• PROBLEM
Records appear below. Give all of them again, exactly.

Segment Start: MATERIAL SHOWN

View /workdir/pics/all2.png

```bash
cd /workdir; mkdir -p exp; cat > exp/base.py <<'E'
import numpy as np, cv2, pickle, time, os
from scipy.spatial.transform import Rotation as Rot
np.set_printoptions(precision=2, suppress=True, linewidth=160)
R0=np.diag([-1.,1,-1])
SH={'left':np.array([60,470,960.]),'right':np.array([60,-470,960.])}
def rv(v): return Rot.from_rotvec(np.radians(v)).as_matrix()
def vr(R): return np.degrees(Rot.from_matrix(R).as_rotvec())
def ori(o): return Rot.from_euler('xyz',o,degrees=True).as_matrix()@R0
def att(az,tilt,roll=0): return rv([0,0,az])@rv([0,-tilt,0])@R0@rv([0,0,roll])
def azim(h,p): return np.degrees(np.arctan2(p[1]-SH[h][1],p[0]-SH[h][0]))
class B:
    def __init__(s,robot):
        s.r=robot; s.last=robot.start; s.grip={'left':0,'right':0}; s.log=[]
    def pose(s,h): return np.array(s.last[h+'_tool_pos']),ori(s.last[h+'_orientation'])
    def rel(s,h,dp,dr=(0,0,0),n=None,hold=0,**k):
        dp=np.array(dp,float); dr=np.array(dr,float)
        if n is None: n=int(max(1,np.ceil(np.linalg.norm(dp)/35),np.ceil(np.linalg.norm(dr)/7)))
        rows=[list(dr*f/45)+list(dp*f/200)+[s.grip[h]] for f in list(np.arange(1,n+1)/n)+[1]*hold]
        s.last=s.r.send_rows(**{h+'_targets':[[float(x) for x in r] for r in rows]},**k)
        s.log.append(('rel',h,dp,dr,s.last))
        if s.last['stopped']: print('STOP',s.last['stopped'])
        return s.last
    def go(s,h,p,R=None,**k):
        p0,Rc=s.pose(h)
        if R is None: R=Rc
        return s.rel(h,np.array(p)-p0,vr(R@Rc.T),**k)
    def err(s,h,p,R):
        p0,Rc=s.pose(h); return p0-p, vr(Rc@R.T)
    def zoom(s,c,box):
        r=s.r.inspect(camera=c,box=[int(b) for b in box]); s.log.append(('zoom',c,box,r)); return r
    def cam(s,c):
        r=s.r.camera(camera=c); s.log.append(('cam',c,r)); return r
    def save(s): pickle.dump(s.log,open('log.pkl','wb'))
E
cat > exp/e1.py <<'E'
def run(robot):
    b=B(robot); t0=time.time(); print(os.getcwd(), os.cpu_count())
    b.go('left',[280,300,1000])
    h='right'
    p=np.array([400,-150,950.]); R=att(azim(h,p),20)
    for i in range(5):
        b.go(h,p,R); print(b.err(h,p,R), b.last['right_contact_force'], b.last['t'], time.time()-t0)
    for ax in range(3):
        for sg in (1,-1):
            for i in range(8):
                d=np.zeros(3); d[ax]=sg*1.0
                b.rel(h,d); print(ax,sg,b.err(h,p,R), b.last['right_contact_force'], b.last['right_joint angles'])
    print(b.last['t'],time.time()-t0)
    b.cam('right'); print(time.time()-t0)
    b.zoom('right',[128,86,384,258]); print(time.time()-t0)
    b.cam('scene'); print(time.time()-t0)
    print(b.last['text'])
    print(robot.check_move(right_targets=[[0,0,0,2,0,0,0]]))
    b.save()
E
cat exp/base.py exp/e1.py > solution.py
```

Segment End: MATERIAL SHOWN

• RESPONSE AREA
View /workdir/pics/all2.png

```bash
cd /workdir; mkdir -p exp; cat > exp/base.py <<'E'
import numpy as np, cv2, pickle, time, os
from scipy.spatial.transform import Rotation as Rot
np.set_printoptions(precision=2, suppress=True, linewidth=160)
R0=np.diag([-1.,1,-1])
SH={'left':np.array([60,470,960.]),'right':np.array([60,-470,960.])}
def rv(v): return Rot.from_rotvec(np.radians(v)).as_matrix()
def vr(R): return np.degrees(Rot.from_matrix(R).as_rotvec())
def ori(o): return Rot.from_euler('xyz',o,degrees=True).as_matrix()@R0
def att(az,tilt,roll=0): return rv([0,0,az])@rv([0,-tilt,0])@R0@rv([0,0,roll])
def azim(h,p): return np.degrees(np.arctan2(p[1]-SH[h][1],p[0]-SH[h][0]))
class B:
    def __init__(s,robot):
        s.r=robot; s.last=robot.start; s.grip={'left':0,'right':0}; s.log=[]
    def pose(s,h): return np.array(s.last[h+'_tool_pos']),ori(s.last[h+'_orientation'])
    def rel(s,h,dp,dr=(0,0,0),n=None,hold=0,**k):
        dp=np.array(dp,float); dr=np.array(dr,float)
        if n is None: n=int(max(1,np.ceil(np.linalg.norm(dp)/35),np.ceil(np.linalg.norm(dr)/7)))
        rows=[list(dr*f/45)+list(dp*f/200)+[s.grip[h]] for f in list(np.arange(1,n+1)/n)+[1]*hold]
        s.last=s.r.send_rows(**{h+'_targets':[[float(x) for x in r] for r in rows]},**k)
        s.log.append(('rel',h,dp,dr,s.last))
        if s.last['stopped']: print('STOP',s.last['stopped'])
        return s.last
    def go(s,h,p,R=None,**k):
        p0,Rc=s.pose(h)
        if R is None: R=Rc
        return s.rel(h,np.array(p)-p0,vr(R@Rc.T),**k)
    def err(s,h,p,R):
        p0,Rc=s.pose(h); return p0-p, vr(Rc@R.T)
    def zoom(s,c,box):
        r=s.r.inspect(camera=c,box=[int(b) for b in box]); s.log.append(('zoom',c,box,r)); return r
    def cam(s,c):
        r=s.r.camera(camera=c); s.log.append(('cam',c,r)); return r
    def save(s): pickle.dump(s.log,open('log.pkl','wb'))
E
cat > exp/e1.py <<'E'
def run(robot):
    b=B(robot); t0=time.time(); print(os.getcwd(), os.cpu_count())
    b.go('left',[280,300,1000])
    h='right'
    p=np.array([400,-150,950.]); R=att(azim(h,p),20)
    for i in range(5):
        b.go(h,p,R); print(b.err(h,p,R), b.last['right_contact_force'], b.last['t'], time.time()-t0)
    for ax in range(3):
        for sg in (1,-1):
            for i in range(8):
                d=np.zeros(3); d[ax]=sg*1.0
                b.rel(h,d); print(ax,sg,b.err(h,p,R), b.last['right_contact_force'], b.last['right_joint angles'])
    print(b.last['t'],time.time()-t0)
    b.cam('right'); print(time.time()-t0)
    b.zoom('right',[128,86,384,258]); print(time.time()-t0)
    b.cam('scene'); print(time.time()-t0)
    print(b.last['text'])
    print(robot.check_move(right_targets=[[0,0,0,2,0,0,0]]))
    b.save()
E
cat exp/base.py exp/e1.py > solution.py
```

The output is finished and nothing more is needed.